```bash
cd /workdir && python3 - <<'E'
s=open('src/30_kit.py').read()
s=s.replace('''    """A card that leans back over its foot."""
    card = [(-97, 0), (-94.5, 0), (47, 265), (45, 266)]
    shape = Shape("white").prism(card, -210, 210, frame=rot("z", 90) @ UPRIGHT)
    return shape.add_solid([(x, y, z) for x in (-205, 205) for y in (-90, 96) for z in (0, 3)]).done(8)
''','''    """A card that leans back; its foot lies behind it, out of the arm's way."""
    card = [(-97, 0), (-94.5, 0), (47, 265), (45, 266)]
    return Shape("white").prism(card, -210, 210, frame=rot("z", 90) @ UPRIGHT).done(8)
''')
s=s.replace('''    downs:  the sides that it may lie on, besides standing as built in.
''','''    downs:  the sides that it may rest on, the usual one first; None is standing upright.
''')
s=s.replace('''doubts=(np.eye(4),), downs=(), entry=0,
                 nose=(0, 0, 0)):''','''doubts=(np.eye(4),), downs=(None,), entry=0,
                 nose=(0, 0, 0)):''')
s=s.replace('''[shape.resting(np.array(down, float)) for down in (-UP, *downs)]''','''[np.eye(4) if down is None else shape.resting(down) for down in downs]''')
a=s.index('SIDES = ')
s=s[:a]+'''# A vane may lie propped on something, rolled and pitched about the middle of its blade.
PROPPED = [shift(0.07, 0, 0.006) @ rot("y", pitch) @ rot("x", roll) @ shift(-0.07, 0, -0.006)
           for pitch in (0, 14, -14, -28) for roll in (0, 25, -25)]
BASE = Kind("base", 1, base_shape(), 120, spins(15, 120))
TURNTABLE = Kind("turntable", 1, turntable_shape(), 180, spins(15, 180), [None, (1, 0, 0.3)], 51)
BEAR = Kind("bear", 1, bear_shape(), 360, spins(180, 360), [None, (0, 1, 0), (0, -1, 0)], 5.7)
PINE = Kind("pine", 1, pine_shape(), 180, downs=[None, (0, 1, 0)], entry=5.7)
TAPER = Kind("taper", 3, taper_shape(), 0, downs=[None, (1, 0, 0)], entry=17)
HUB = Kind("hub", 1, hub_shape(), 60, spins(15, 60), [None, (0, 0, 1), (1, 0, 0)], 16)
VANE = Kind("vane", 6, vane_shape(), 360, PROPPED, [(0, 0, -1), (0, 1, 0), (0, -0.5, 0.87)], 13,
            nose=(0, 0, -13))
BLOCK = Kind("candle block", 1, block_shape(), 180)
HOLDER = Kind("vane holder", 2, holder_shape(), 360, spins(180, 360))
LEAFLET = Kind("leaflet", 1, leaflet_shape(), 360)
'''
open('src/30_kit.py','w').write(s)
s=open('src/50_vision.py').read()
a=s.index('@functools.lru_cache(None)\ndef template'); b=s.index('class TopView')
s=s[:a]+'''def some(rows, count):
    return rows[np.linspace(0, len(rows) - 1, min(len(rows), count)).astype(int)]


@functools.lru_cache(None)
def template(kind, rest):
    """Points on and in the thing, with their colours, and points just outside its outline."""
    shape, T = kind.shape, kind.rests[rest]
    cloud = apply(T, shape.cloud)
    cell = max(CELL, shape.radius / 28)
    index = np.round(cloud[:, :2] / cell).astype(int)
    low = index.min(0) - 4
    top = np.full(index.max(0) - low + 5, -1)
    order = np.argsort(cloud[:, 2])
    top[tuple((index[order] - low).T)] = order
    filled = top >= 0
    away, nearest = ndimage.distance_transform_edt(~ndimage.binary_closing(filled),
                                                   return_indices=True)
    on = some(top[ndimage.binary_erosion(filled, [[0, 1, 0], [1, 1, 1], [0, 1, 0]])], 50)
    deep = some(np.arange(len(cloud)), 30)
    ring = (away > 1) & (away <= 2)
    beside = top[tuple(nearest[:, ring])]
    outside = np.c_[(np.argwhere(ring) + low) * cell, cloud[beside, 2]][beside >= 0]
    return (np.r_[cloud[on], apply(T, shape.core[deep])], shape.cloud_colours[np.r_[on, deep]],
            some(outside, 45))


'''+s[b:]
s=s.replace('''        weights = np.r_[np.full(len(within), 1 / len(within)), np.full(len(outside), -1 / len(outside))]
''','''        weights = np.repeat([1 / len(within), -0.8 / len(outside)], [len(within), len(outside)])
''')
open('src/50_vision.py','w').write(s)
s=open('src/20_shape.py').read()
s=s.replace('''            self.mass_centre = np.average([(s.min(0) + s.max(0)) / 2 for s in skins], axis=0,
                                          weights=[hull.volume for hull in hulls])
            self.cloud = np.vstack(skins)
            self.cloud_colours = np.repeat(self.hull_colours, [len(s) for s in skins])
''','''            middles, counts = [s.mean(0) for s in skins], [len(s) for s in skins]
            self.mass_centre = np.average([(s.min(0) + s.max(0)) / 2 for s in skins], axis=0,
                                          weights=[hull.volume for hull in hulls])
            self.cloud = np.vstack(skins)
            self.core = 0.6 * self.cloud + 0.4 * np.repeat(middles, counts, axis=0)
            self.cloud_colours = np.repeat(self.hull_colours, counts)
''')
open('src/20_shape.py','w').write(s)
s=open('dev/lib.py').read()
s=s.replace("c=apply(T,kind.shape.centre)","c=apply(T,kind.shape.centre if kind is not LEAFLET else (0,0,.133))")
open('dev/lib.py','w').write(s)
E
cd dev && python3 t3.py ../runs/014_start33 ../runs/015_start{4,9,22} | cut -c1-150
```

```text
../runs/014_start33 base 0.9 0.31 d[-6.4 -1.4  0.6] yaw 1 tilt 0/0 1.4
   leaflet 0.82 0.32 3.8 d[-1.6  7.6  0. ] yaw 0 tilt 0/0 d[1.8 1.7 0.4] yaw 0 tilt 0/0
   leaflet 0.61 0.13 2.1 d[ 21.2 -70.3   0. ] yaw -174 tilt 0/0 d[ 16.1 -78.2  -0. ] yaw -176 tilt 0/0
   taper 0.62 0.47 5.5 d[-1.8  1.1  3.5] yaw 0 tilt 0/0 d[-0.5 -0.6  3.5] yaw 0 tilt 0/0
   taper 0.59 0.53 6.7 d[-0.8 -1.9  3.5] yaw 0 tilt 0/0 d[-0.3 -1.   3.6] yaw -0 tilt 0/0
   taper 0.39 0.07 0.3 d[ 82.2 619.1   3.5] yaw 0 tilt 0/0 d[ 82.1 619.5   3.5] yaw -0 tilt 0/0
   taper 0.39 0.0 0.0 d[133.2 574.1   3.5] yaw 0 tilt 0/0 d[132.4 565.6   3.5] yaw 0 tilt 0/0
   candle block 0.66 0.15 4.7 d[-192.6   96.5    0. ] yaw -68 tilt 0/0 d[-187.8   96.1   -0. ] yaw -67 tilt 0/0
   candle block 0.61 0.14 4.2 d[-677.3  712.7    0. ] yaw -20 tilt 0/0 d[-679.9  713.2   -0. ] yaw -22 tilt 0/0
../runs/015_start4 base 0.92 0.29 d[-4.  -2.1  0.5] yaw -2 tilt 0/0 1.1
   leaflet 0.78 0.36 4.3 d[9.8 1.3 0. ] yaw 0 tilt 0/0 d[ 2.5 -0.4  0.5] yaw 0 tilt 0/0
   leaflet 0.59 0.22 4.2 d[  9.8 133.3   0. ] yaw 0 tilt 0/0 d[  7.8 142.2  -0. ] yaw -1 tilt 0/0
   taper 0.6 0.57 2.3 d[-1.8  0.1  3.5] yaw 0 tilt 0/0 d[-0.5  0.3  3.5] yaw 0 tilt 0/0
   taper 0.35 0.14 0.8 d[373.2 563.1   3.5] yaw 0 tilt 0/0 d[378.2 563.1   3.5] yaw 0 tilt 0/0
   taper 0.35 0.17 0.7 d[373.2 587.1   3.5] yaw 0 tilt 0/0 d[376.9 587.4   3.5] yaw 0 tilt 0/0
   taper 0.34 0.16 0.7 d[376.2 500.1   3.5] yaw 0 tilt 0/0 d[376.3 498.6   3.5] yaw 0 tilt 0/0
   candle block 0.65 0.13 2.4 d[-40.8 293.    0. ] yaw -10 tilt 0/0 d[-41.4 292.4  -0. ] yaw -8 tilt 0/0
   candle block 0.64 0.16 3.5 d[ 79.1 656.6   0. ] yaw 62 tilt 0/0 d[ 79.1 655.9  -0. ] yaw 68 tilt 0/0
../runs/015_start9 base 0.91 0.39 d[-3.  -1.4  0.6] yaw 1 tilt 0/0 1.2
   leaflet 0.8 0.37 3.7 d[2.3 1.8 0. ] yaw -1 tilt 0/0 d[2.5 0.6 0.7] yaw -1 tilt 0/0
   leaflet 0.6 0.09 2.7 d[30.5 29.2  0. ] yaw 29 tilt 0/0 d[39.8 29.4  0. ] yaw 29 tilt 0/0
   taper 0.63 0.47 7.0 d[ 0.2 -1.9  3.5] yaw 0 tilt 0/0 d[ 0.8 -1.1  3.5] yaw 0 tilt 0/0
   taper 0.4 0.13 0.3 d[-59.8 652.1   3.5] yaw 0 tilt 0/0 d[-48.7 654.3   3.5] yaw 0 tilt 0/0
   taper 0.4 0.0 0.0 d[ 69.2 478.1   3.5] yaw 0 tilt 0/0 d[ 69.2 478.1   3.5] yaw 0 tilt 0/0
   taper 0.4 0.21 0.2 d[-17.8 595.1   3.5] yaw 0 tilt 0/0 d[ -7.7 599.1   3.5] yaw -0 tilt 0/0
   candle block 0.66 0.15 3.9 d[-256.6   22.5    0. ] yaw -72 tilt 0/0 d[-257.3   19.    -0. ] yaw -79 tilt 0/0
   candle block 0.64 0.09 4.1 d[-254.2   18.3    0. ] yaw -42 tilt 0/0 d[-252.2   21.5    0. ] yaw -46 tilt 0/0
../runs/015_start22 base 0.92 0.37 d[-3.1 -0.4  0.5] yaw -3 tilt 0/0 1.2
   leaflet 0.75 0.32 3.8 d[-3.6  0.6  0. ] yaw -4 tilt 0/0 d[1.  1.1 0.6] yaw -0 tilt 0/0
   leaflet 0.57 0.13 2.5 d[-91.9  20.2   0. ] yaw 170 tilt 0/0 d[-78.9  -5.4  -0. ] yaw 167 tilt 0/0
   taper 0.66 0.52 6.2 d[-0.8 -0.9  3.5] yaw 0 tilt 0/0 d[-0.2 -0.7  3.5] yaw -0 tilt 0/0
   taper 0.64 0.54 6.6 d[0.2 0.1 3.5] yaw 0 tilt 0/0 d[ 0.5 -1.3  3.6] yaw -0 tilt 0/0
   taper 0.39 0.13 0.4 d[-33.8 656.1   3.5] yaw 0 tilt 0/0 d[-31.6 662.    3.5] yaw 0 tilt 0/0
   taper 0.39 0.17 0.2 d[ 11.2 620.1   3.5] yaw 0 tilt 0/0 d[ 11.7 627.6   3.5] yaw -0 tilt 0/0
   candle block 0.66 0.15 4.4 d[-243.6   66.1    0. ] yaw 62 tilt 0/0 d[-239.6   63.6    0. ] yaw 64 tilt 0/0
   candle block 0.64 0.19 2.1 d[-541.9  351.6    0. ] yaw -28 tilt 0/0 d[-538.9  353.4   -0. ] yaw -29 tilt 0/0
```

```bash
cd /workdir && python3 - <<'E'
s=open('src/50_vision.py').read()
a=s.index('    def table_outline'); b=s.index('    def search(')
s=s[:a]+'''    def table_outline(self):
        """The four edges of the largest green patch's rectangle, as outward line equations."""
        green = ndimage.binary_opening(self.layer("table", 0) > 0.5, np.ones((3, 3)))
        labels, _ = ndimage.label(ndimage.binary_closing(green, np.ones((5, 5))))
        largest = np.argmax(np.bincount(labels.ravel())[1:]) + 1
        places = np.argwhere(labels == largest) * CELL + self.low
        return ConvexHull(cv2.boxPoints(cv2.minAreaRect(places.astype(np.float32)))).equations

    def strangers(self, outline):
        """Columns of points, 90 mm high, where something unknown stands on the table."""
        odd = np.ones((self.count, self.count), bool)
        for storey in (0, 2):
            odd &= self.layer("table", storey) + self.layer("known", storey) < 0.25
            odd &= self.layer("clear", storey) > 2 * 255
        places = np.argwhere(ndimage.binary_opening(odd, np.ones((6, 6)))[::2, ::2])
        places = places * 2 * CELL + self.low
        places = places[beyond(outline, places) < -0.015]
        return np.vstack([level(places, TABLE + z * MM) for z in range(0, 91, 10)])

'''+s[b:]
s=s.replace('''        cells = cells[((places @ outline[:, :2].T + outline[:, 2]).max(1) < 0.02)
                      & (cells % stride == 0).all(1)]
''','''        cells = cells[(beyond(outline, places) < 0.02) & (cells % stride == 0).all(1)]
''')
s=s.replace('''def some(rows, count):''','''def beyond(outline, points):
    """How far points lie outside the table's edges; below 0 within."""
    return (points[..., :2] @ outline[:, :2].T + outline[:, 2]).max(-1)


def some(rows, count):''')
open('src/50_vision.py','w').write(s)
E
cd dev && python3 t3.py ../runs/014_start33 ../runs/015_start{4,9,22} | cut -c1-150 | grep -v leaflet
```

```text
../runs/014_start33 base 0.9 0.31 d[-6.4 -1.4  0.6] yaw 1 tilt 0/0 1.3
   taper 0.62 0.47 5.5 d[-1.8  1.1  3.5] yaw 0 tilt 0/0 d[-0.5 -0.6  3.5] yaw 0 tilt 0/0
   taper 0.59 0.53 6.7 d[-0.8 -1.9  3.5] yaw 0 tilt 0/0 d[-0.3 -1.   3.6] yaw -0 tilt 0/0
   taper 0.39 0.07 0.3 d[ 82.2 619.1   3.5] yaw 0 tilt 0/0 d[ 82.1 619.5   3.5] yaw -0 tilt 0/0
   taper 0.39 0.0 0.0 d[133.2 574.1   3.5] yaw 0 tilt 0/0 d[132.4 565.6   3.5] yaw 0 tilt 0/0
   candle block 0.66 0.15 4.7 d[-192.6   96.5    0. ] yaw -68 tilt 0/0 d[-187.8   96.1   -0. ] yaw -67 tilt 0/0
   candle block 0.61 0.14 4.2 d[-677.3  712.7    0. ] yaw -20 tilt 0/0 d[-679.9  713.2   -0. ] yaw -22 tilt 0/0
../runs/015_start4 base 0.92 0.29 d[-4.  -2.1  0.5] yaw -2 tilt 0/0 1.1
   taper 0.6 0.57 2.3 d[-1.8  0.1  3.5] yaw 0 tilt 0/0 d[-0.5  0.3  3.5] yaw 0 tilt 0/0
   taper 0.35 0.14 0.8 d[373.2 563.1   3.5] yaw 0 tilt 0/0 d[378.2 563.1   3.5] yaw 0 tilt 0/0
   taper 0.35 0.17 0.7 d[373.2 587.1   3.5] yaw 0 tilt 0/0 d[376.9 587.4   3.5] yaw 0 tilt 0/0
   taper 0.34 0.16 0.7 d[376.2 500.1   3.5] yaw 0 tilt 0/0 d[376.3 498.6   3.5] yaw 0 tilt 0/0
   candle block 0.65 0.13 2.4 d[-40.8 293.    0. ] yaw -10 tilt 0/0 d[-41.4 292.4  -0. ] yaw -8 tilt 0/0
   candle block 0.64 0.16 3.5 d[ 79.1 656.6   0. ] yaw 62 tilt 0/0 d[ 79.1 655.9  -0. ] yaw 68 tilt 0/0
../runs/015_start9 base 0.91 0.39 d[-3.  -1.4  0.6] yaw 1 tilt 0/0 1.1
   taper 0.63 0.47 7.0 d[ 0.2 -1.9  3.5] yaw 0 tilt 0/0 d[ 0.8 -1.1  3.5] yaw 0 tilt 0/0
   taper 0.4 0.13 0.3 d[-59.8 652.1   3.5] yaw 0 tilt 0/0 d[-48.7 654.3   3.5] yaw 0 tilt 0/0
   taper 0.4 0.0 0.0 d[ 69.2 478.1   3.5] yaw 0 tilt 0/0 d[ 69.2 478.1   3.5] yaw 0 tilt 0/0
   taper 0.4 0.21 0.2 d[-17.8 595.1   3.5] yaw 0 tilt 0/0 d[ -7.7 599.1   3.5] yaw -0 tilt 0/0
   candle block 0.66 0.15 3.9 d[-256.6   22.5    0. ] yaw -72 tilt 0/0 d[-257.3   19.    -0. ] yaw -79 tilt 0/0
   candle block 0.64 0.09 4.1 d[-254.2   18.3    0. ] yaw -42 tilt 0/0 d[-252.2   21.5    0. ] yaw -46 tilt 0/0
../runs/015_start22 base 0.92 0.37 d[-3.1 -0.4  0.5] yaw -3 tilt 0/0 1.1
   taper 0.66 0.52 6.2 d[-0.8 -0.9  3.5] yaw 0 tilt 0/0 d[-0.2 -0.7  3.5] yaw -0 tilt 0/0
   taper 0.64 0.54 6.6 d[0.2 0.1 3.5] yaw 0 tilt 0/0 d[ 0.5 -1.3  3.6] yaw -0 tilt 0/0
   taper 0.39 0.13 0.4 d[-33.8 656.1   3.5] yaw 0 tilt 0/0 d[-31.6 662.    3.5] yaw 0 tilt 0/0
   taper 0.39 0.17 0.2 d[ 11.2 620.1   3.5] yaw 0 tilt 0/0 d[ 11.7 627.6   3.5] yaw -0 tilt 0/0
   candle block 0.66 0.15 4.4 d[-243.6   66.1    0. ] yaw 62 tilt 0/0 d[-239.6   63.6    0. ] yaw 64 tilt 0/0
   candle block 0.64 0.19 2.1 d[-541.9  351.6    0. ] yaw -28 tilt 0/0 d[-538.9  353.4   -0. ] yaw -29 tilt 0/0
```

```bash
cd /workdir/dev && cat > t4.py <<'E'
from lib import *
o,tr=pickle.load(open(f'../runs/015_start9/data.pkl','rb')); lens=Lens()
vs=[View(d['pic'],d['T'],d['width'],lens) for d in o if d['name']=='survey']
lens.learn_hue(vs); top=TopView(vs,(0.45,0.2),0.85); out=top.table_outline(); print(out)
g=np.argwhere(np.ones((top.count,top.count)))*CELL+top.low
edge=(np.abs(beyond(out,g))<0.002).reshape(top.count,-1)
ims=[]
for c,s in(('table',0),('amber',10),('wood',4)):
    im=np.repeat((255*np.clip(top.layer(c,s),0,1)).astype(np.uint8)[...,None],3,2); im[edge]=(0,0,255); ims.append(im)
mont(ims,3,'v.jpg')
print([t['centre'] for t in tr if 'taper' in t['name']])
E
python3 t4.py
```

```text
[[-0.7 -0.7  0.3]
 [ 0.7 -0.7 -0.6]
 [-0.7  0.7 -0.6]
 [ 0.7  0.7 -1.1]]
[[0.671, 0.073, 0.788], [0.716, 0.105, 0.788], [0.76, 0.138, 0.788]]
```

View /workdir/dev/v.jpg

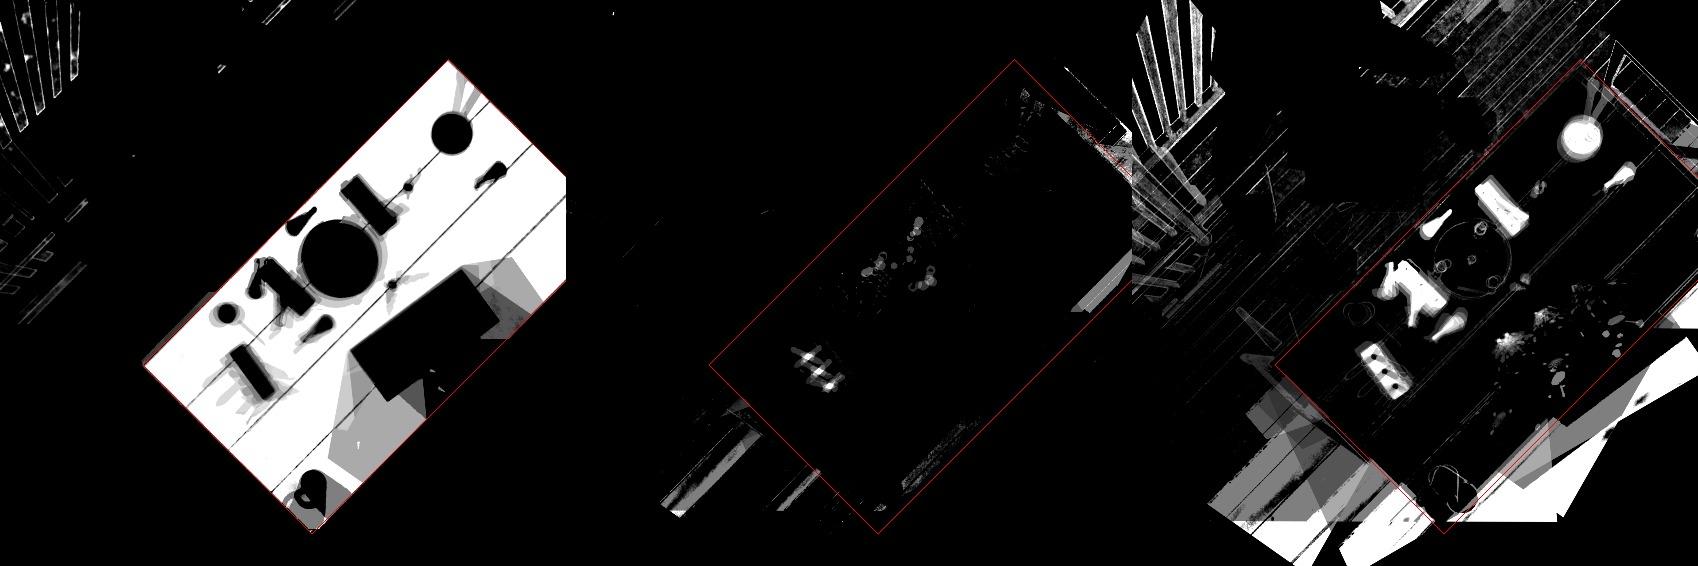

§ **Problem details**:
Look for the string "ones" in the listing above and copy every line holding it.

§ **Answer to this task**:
        green = ndimage.binary_opening(self.layer("table", 0) > 0.5, np.ones((3, 3)))
        labels, _ = ndimage.label(ndimage.binary_closing(green, np.ones((5, 5))))
        odd = np.ones((self.count, self.count), bool)
        places = np.argwhere(ndimage.binary_opening(odd, np.ones((6, 6)))[::2, ::2])
g=np.argwhere(np.ones((top.count,top.count)))*CELL+top.low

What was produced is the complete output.